Rameau's keyboard music was composed for the harpsichord. I wanted to hear this recording of Rameau on the piano by Angela Hewitt because I love Rameau and have been greatly impressed by Ms. Hewitt. I had ambitions of trying to learn some Rameau myself on the piano (I don't play the harpsichord) and wanted to hear it beautifully played. And I wanted to compare the music as performed on the two instruments.
As my fellow Amazon reviewers have noted, this reading on the piano does not replace Rameau on the harpsichord. The earlier instrument has a timbre, a sway, and a linearity that the piano cannot duplicate. With that qualification at the outset, this remains a wonderful recording. When one plays music of this era on the piano, -- Scarlatti, for example, -- it is crucial to remember that the piano is not a harpsichord and that the music must be interpreted using the resources available on the piano rather than attempting to make the piano sound like a harpsichord. Hewitt does so masterfully in her performance of Rameau. She plays with a fluid, legato touch that would be difficult to duplicate on the harpsichord. Equally important, she uses the full dynamic range of the piano to interpret the music in a way that would not be possible on the harpsichord. She uses the pedal lightly and she is able to bring the ever-present and difficult ornamentation in this music to life on the piano. This recording consists of beautiful music-making and offers Rameau in an idiomatic and revelatory reading that should not be faulted simply because it is performed on a modern instrument. Rameau himself noted explicity that many of his harpsichord pieces, such as the chamber-music "Pieces de Clavecin" could be performed by various combinations of instruments, or by a solo instrument. He would have adored Ms. Hewitt.
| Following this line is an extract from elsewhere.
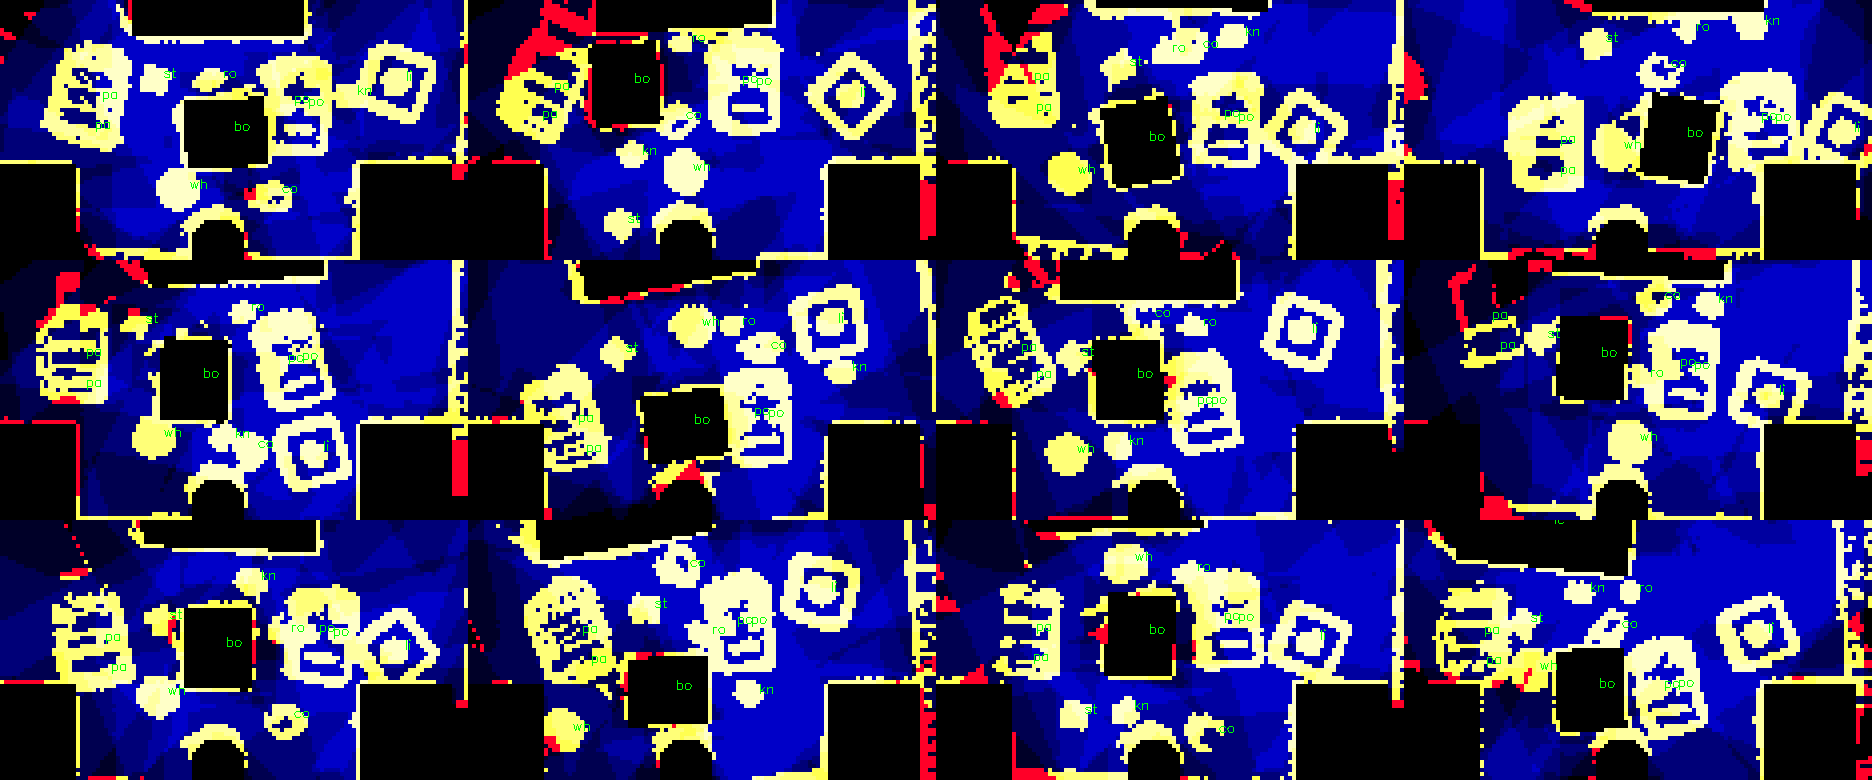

Rameau's keyboard music is a combination of the dance music of the earlier French baroque together with various character or genre pieces that were also used extensively by Couperin. The earliest work on this recording, the suite in E minor includes a variety of French dance music, including an allemande, courante, gugue,rigadoun, and a tender and lyrical musette. The dance selections also feature a famous Tamborin, a rhythmic dance that would have been performed as a solo by a dancer with tamborine in hand. The genre pieces include "La rappel des oiseaux" which depicts a convocation of birdshe " and a conluding piece "La villagoise" , a flowing, quiet work in the form of a rondeau.
The remaining two suites include more genre music. The suite in g minor features a work called "La Poule" (no relation to the Haydn symphony with this name) which depicts a contrast between agression and sadness and the poetic "Les triolets". The g minor suite also includes a harmonically daring piece called "L'enharmonique") in which Rameau shows, in a slow, meditative work, how one note on the keyboard can be interpreted alternatively as the basis for two separate keys (c-sharp and d-flat). "Les Sauvages" is Rameau's interpretation of a dance performed by American Indians who had performed in Paris, and the suite concludes with "L'egiptienne" which has been described by one critic as displaying "le lyrisme furieux."
The final work on this CD, the suite in A minor combines the best of dance and genre pieces. Its dance highlights include a lengthy, complex opening allemande. The genre pieces include a Scarlatti-like piece with much hand-crossing, "The three hands", together with two contrasting portraits of women, "Fanfarinette" with its charm and lightness and "La Triomphante." The A minor suite concludes with an extended gavotte and series of variations (doubles) which are in the style of Handel and which take the listener from a simple lyrical theme to music of ever-expanding power and force.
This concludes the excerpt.